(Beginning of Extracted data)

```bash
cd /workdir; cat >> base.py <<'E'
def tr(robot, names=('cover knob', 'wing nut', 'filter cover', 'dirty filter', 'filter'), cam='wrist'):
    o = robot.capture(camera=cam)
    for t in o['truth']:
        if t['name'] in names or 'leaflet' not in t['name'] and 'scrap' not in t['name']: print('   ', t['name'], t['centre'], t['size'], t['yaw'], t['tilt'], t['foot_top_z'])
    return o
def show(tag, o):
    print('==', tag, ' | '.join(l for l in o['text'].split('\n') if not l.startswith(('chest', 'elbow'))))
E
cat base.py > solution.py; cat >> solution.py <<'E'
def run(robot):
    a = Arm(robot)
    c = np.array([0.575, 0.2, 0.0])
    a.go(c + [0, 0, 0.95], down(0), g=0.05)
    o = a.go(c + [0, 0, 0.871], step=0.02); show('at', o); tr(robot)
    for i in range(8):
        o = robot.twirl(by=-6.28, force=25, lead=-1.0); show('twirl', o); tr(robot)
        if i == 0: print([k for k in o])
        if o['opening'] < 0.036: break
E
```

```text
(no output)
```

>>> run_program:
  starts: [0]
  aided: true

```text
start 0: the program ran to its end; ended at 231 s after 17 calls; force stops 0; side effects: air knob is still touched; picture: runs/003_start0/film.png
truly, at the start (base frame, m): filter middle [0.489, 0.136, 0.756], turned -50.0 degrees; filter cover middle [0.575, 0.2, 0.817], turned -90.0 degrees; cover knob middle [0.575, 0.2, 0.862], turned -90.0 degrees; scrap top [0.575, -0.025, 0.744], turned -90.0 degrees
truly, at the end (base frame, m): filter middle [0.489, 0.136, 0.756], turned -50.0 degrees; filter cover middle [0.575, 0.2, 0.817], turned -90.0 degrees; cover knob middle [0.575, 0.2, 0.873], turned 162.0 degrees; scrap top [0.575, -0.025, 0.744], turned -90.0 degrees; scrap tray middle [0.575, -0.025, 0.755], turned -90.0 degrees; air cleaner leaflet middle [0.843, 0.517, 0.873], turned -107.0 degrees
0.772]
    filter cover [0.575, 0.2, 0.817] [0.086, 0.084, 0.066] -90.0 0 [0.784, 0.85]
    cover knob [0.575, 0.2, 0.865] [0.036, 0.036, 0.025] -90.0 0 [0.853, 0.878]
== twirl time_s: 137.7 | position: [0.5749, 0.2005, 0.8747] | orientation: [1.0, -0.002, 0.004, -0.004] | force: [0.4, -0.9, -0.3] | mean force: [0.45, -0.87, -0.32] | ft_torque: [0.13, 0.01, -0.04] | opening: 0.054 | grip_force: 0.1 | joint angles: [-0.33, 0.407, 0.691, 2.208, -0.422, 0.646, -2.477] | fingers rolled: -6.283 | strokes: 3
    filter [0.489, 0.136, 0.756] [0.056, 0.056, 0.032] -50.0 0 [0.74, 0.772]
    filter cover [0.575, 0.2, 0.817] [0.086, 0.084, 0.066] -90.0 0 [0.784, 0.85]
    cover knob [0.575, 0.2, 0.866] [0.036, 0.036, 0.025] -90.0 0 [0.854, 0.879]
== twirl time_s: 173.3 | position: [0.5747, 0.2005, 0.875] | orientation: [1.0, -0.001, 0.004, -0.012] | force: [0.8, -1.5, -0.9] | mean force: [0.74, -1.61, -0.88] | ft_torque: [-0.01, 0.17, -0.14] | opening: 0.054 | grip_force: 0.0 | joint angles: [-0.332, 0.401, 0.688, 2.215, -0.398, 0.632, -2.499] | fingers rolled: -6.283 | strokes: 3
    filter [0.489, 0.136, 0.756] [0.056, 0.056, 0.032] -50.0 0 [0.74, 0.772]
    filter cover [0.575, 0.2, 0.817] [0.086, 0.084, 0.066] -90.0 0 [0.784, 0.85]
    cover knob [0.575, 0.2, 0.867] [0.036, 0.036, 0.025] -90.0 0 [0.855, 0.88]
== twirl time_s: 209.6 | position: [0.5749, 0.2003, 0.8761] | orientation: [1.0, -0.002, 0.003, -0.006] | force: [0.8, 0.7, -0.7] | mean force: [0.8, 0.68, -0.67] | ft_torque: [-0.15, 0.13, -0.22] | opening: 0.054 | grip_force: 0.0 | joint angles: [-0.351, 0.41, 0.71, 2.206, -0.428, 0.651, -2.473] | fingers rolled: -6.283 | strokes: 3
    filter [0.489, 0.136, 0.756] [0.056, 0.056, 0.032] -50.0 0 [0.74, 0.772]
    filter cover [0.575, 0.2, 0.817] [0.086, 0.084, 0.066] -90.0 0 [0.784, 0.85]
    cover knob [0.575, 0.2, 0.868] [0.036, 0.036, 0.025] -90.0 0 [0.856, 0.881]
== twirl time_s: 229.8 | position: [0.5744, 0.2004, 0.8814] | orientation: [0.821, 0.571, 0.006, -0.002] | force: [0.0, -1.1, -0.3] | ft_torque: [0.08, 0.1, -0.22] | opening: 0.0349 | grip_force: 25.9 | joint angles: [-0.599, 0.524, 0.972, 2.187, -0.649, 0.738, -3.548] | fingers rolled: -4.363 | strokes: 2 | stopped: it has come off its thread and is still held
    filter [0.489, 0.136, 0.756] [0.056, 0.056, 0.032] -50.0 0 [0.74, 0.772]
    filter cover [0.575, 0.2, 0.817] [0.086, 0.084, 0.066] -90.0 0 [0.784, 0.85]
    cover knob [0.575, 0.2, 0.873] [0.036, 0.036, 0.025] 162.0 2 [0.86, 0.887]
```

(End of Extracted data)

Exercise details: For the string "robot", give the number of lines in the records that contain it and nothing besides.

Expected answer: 6